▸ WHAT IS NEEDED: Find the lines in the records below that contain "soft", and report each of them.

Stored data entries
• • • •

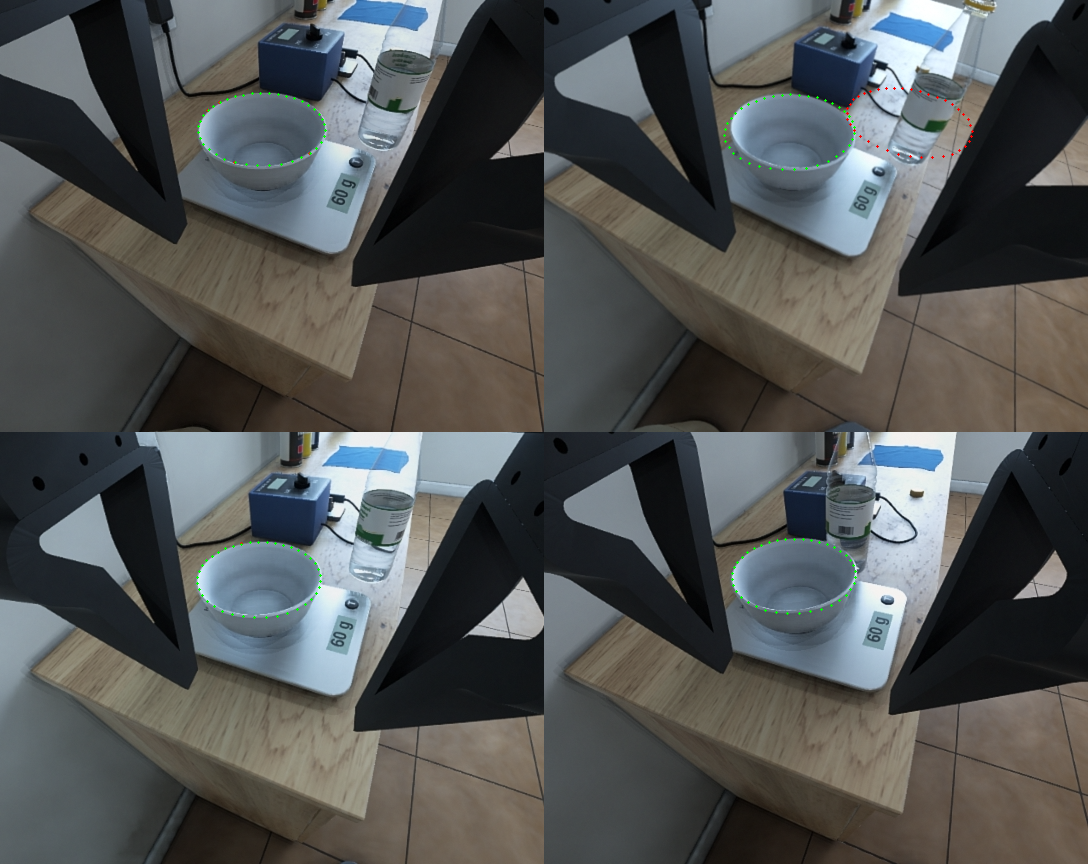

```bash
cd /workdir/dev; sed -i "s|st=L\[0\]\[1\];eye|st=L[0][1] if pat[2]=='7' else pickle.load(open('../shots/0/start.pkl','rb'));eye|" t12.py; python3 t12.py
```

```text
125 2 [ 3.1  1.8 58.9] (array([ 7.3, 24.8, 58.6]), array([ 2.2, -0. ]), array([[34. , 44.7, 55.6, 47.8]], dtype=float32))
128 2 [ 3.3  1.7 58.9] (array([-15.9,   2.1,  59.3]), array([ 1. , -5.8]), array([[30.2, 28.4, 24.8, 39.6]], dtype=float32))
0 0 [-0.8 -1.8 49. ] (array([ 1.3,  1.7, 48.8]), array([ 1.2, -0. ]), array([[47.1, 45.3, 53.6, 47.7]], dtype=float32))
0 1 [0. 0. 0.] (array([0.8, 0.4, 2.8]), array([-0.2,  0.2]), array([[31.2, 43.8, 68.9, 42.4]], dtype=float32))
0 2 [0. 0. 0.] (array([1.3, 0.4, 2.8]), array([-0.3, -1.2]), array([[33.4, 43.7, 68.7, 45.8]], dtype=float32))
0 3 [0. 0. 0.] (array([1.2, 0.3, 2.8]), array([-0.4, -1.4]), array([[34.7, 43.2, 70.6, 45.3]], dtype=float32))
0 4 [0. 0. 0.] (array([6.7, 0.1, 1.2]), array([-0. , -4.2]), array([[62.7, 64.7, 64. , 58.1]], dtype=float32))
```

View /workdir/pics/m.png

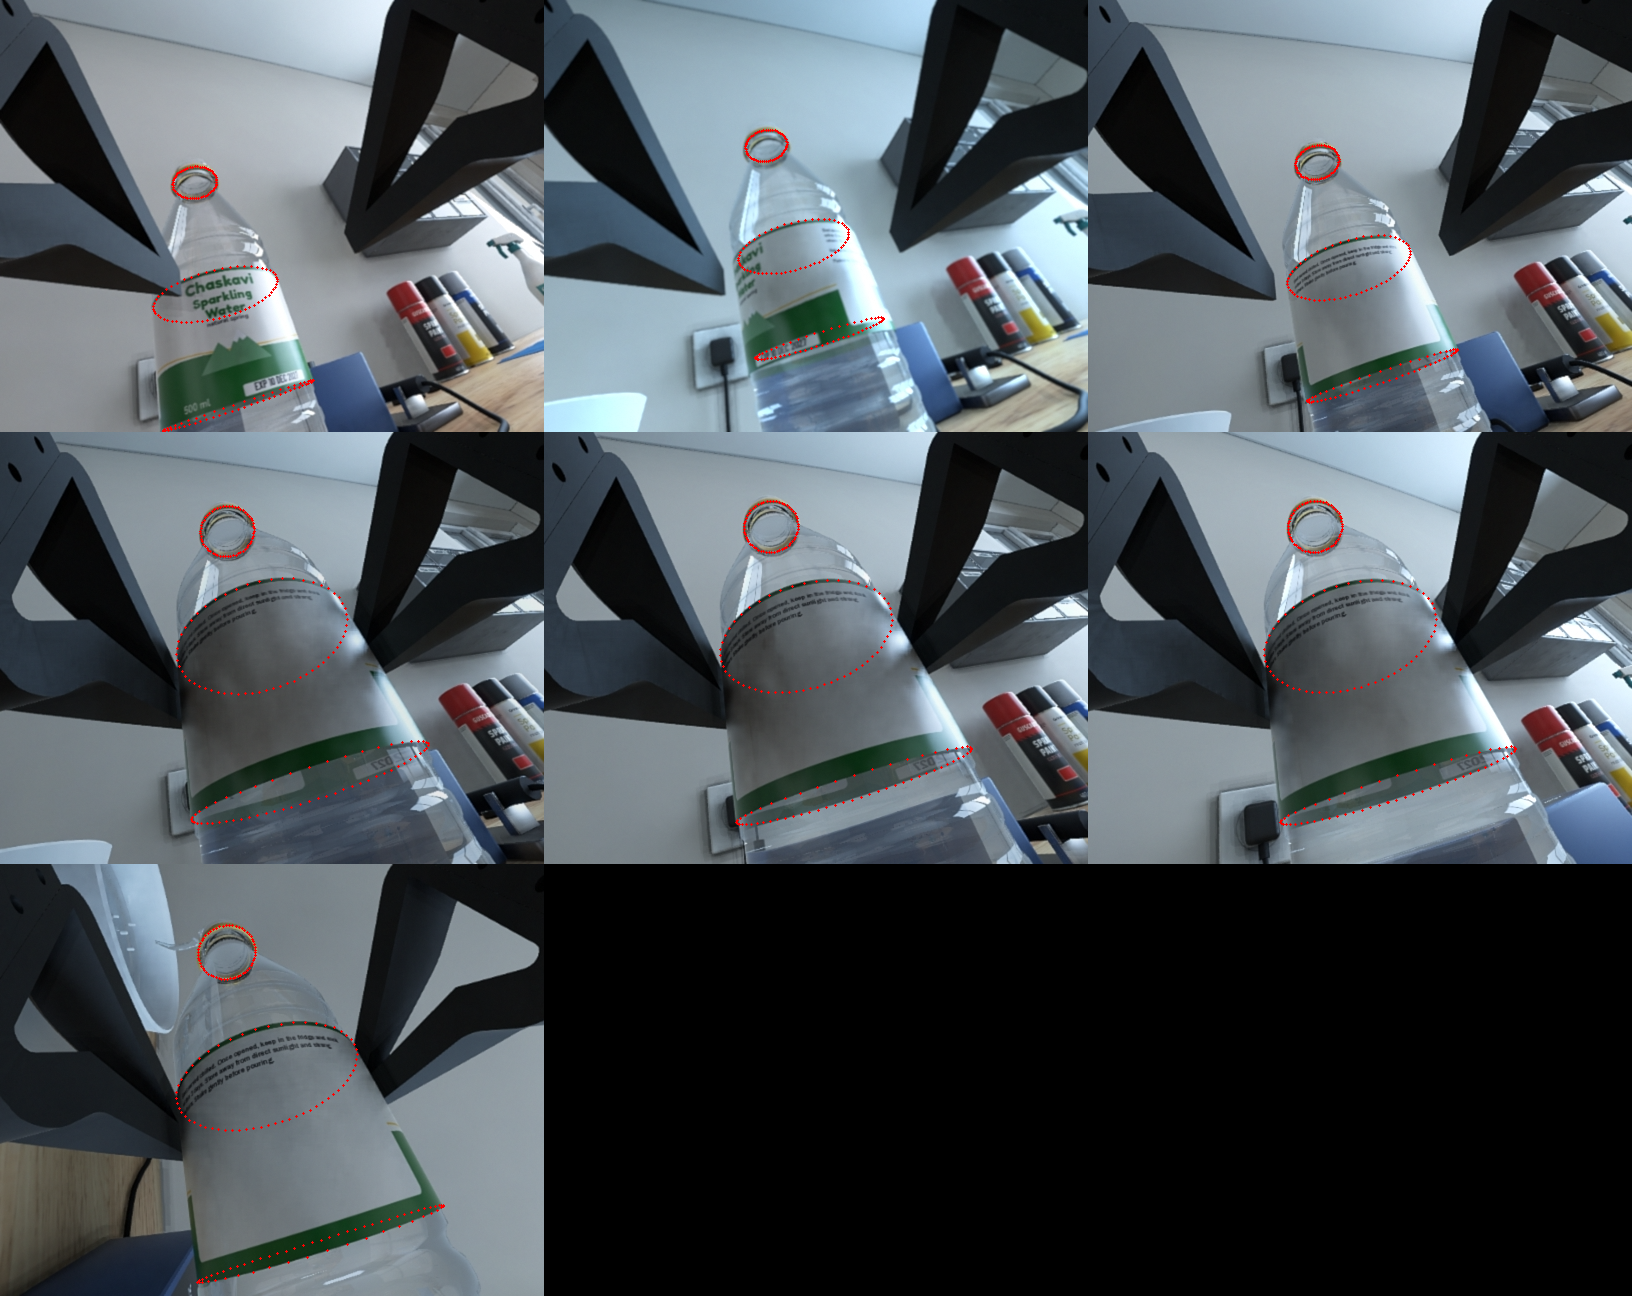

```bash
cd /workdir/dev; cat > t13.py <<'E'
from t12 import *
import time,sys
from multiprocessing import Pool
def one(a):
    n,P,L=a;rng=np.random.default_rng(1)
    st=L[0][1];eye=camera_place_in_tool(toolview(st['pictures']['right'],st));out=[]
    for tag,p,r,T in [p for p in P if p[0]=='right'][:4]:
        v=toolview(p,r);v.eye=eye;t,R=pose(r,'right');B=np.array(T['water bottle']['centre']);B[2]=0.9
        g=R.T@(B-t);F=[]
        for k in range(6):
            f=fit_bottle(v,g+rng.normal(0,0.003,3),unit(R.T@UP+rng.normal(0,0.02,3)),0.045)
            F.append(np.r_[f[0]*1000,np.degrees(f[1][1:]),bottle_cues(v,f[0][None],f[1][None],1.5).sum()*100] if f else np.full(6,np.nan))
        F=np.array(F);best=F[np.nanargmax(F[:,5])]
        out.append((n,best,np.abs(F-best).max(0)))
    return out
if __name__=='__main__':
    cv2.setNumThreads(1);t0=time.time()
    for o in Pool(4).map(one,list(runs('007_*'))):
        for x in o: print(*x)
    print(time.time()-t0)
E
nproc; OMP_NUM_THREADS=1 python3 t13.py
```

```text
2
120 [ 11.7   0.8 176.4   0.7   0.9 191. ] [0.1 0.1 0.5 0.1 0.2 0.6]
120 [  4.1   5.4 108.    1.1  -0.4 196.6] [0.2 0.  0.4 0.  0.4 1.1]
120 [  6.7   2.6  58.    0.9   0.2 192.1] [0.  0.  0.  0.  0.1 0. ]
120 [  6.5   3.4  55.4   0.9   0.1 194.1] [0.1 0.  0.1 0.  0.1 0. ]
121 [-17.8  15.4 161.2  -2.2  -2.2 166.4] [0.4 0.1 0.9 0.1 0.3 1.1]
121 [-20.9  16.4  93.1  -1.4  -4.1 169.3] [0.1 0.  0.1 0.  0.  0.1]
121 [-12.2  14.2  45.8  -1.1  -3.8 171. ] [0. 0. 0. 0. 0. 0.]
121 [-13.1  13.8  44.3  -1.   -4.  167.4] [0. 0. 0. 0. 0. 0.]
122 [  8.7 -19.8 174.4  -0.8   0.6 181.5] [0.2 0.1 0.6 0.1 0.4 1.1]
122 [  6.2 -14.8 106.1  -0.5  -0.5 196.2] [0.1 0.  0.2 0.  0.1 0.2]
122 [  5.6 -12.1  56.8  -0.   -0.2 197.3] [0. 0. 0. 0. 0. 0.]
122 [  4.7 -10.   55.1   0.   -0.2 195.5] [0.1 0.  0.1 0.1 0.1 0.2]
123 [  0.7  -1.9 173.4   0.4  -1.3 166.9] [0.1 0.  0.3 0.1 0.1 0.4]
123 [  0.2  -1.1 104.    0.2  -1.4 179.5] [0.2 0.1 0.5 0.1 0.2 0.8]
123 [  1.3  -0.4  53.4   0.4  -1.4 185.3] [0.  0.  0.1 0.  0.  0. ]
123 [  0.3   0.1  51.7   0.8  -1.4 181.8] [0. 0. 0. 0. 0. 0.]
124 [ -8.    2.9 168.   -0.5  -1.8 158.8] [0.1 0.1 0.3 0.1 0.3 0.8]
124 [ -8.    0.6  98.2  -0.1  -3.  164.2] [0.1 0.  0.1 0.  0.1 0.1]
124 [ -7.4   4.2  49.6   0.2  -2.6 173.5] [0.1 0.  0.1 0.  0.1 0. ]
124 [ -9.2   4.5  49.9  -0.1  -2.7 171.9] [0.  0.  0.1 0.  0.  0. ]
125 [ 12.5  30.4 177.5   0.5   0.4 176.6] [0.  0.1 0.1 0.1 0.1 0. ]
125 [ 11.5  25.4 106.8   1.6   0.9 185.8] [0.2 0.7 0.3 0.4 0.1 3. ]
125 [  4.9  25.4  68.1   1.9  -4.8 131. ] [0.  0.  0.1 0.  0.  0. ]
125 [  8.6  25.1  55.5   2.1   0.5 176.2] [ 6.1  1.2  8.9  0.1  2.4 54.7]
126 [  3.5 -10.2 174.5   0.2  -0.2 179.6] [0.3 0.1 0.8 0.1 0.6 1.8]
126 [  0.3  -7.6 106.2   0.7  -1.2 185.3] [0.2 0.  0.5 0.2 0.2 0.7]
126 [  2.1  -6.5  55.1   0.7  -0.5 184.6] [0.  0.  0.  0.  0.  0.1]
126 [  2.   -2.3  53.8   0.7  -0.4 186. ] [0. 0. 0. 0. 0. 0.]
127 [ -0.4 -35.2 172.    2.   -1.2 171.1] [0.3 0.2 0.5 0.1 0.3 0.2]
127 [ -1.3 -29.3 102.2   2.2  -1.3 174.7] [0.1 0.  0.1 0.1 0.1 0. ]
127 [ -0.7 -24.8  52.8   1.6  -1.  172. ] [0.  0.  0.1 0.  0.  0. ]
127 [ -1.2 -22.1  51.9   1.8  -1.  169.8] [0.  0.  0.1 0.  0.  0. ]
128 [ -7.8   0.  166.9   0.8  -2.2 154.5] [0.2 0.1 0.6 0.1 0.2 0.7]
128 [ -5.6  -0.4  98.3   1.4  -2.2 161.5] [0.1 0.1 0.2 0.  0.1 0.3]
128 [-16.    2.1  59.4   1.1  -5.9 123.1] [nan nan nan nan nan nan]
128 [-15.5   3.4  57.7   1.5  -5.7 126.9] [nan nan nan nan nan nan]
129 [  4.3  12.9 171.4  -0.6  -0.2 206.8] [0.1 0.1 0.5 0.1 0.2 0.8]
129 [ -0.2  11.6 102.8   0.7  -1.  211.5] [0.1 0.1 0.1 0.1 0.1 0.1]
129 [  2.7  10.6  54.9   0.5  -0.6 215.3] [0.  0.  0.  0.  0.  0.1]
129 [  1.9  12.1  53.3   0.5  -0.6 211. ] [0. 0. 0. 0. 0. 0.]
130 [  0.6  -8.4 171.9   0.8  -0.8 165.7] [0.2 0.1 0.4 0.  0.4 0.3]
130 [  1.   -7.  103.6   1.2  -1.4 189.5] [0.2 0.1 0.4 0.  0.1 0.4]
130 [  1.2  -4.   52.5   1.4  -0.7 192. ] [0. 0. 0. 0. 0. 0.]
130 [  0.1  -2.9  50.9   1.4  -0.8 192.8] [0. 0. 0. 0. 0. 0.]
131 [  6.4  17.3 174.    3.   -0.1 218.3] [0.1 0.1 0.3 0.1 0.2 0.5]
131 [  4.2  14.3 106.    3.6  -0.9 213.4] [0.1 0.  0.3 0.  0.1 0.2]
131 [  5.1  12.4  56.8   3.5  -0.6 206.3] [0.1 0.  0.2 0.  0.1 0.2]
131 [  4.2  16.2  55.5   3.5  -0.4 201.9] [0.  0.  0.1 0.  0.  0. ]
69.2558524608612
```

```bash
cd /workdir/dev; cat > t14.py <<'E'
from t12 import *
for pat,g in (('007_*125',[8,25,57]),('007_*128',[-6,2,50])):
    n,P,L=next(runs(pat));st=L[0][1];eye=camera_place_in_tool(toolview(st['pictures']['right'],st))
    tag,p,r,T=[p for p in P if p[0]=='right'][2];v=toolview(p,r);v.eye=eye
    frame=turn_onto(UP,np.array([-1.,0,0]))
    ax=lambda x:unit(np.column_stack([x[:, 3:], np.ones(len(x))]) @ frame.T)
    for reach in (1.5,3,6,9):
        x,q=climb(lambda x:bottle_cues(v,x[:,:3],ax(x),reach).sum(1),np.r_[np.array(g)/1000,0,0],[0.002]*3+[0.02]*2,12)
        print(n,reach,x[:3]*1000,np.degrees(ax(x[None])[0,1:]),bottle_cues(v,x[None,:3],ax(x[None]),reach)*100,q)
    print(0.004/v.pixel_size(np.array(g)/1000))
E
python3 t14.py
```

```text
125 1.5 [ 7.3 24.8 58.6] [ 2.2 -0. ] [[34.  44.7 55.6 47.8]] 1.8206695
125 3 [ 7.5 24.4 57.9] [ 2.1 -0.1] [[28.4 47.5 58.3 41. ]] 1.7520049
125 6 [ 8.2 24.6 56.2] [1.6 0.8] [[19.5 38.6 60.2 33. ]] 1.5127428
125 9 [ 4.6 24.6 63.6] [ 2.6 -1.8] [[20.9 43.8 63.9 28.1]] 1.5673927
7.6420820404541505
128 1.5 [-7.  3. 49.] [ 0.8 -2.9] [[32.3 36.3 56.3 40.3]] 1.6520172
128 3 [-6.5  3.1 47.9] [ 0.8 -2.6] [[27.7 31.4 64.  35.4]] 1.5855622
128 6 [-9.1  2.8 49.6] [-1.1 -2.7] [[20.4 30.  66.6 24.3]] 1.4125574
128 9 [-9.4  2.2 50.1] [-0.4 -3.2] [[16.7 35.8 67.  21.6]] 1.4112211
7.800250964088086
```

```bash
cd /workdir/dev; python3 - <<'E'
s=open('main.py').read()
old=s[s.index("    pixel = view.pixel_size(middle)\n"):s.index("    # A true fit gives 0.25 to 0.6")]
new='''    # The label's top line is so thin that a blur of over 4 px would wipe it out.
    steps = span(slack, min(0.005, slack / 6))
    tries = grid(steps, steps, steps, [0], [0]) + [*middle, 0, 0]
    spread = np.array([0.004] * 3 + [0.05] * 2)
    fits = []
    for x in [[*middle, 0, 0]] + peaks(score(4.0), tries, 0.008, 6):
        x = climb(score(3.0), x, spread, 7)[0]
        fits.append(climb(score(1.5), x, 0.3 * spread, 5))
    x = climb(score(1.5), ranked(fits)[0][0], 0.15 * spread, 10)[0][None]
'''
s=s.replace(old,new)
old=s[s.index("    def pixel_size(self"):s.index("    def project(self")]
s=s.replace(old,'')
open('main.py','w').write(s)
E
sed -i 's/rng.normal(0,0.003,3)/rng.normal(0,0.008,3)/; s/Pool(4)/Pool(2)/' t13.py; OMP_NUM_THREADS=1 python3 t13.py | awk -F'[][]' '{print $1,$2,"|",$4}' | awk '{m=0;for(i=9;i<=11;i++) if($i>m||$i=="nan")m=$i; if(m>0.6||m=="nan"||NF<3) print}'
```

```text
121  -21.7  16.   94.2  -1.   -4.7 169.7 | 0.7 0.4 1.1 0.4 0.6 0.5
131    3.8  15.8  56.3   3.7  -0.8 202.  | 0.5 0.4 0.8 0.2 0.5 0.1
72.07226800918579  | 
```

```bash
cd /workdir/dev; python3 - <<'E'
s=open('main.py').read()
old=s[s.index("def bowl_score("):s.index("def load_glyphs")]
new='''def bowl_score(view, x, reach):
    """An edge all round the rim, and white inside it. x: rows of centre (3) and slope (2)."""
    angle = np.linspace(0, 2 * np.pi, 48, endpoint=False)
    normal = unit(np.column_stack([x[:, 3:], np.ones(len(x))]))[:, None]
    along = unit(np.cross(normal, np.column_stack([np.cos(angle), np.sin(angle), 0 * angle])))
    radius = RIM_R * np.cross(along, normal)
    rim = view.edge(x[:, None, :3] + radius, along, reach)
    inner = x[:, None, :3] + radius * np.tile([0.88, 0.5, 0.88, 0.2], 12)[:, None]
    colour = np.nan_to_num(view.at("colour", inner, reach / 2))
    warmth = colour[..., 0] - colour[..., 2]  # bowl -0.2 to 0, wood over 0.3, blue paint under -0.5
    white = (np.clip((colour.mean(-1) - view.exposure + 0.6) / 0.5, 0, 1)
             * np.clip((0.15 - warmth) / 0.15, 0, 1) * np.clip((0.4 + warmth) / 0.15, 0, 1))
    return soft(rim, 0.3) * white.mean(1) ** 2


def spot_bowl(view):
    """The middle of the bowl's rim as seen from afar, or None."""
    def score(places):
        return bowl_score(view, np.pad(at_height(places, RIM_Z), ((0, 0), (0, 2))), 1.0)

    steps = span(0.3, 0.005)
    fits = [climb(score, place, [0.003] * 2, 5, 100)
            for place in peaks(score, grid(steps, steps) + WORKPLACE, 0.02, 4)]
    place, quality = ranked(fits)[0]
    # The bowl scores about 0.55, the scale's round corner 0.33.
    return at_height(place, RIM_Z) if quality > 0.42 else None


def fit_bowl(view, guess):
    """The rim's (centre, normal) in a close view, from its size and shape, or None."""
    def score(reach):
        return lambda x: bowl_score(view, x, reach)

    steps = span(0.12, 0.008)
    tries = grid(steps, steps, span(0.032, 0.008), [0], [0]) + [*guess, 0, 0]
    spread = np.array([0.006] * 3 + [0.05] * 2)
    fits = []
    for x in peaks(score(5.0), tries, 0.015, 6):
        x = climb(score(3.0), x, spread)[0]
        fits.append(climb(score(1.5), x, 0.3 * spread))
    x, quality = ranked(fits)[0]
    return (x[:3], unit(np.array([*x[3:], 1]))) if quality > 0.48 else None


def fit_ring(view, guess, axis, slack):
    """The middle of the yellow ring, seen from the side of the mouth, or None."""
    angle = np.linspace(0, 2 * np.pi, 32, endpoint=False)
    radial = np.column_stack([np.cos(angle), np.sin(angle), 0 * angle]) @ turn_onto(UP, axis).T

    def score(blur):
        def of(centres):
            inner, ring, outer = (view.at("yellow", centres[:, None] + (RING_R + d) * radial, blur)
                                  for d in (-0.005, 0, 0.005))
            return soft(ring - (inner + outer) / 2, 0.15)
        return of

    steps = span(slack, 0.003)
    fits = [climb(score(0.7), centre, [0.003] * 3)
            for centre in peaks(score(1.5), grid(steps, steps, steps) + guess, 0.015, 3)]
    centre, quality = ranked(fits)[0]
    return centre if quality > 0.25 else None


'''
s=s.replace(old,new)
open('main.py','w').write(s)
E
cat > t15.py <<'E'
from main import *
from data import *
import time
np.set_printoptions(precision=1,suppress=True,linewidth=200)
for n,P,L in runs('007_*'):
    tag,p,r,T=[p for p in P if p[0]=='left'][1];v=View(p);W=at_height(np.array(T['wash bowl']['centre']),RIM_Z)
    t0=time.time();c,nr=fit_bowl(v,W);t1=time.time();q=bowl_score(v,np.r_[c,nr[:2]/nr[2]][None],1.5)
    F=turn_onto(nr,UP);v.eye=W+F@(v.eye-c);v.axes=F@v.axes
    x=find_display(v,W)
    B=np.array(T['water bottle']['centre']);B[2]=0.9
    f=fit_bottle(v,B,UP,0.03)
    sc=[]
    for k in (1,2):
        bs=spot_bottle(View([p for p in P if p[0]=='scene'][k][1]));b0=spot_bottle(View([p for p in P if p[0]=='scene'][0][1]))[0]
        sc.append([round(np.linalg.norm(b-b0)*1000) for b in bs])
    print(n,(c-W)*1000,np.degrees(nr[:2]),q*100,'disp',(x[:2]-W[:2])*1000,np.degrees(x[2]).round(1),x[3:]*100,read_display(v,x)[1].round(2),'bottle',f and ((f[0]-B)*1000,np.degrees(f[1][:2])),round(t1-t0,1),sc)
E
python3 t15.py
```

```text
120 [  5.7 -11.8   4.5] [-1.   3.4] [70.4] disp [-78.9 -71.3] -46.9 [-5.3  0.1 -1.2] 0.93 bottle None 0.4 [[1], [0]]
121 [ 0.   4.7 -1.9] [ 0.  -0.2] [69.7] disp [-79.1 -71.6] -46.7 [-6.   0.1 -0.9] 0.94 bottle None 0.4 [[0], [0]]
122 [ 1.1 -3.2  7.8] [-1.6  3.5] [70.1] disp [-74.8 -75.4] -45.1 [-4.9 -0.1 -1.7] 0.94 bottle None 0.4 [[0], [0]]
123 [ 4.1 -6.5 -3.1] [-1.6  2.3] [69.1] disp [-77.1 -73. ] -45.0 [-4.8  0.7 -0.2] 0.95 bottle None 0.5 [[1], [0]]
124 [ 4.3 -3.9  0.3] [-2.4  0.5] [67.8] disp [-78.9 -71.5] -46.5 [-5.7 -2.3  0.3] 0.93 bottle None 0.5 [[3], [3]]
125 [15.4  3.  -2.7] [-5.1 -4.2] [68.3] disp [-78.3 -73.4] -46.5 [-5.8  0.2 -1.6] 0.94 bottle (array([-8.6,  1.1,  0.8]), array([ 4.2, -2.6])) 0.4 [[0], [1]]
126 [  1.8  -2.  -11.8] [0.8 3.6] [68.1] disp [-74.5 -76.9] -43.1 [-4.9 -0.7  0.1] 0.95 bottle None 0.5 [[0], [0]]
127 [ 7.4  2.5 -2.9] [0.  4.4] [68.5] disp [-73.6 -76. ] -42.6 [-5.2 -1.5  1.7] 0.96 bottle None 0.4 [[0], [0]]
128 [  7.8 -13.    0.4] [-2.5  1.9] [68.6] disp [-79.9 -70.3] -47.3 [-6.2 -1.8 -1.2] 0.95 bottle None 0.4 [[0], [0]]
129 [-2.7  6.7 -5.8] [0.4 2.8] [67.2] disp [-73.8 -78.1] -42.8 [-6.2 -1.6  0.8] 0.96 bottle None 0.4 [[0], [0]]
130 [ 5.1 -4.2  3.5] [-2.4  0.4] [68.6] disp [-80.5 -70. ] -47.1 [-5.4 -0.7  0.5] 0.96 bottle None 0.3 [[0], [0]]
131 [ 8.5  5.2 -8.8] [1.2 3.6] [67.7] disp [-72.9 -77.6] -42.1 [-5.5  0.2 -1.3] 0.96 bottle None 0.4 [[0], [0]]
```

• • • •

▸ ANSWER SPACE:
    return soft(rim, 0.3) * white.mean(1) ** 2
            return soft(ring - (inner + outer) / 2, 0.15)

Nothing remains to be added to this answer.